Color Photos From America in 1939-1943

I'm not sure why I'm finding so many interesting photos lately. Plog Photo Blog writes Captured: America in Color from 1939-194 "These images, by photographers of the Farm Security Administration/Office of War Information, are some of the only color photographs taken of the effects of the Depression on America’s rural and small town populations. The photographs are the property of the Library of Congress and were included in a 2006 exhibit Bound for Glory: America in Color."

color008.sJPG_950_2000_0_75_0_50_50.sJPG 1.jpeg

Reminds me of (and doesn't disprove) one of my favorite Calvin & Hobbes.

Hiroshima, 6th August 1945

Iconic Photos wrote Hiroshima, 6th August 1945 and I've never seen these photos.

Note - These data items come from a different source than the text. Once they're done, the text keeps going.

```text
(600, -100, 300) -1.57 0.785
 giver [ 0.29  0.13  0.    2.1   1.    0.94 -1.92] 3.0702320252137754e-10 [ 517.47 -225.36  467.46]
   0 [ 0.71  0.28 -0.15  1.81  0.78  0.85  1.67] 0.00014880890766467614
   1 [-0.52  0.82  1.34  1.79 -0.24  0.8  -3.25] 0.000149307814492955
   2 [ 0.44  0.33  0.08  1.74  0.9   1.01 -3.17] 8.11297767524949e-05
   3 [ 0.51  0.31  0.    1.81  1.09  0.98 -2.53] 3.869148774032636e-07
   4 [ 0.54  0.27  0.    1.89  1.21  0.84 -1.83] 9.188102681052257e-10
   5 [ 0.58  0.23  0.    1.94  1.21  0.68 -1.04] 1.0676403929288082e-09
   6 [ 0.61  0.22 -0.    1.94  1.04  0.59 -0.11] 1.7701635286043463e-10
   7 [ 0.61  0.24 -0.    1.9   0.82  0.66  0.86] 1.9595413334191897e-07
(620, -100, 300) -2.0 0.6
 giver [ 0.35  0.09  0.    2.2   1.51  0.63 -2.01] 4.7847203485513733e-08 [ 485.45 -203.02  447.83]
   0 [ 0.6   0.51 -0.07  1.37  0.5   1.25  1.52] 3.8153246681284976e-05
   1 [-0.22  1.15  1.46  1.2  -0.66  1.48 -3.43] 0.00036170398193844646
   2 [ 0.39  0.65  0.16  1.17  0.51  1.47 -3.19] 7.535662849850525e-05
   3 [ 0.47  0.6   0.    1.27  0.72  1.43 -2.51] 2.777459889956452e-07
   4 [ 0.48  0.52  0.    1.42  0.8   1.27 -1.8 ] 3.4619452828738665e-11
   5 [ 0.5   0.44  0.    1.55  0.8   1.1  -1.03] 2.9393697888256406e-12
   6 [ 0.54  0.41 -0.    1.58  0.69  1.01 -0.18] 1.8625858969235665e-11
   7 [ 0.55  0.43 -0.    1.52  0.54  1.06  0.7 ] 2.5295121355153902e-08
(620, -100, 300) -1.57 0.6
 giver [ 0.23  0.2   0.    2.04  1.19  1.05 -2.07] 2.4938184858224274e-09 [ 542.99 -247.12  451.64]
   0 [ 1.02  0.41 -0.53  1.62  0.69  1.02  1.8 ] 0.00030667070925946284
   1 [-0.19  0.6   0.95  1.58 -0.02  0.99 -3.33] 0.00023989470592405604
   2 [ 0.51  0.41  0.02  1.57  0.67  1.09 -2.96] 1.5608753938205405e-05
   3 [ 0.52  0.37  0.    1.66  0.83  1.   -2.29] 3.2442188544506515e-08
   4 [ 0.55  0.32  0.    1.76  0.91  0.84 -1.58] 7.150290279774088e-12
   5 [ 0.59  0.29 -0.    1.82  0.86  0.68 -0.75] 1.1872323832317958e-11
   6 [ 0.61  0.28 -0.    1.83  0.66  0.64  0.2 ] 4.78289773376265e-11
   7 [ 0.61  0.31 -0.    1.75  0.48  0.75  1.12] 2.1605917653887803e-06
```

"Today marks the 65th anniversary of the dropping of the Atomic Bomb on Hiroshima...Nuclear blast and wind destroyed buildings within its 1.5-mile radius. Yoshito Matsushige was barely out of this radius at a little over 1.6-miles from the ground zero. Heading out to the citycentre, Matsushige took the only photographs taken of Hiroshima on that calamitous day. Matsushige himself was not seriously injured by the blast, but the scenes of carnage and dying people prevented him from taking further pictures. (He had 24 possible exposures, in the 10 hours he spent wandering the devastated city, but only seven came out right. He ruined two in darkroom process)."

NewImage.jpgUpdate: More Hiroshima pics.

Legacy of the Flash Crash

The Wall Street Journal has an article today on the Legacy of the 'Flash Crash', the May 6th stock market mini-crash. The article is behind the paywall, but the info graphic is free and is interesting.

June 30th, security researcher Ed Felton wrote The Stock-market Flash Crash: Attack, Bug, or Gamesmanship?

Other than those two I haven't seen much about it.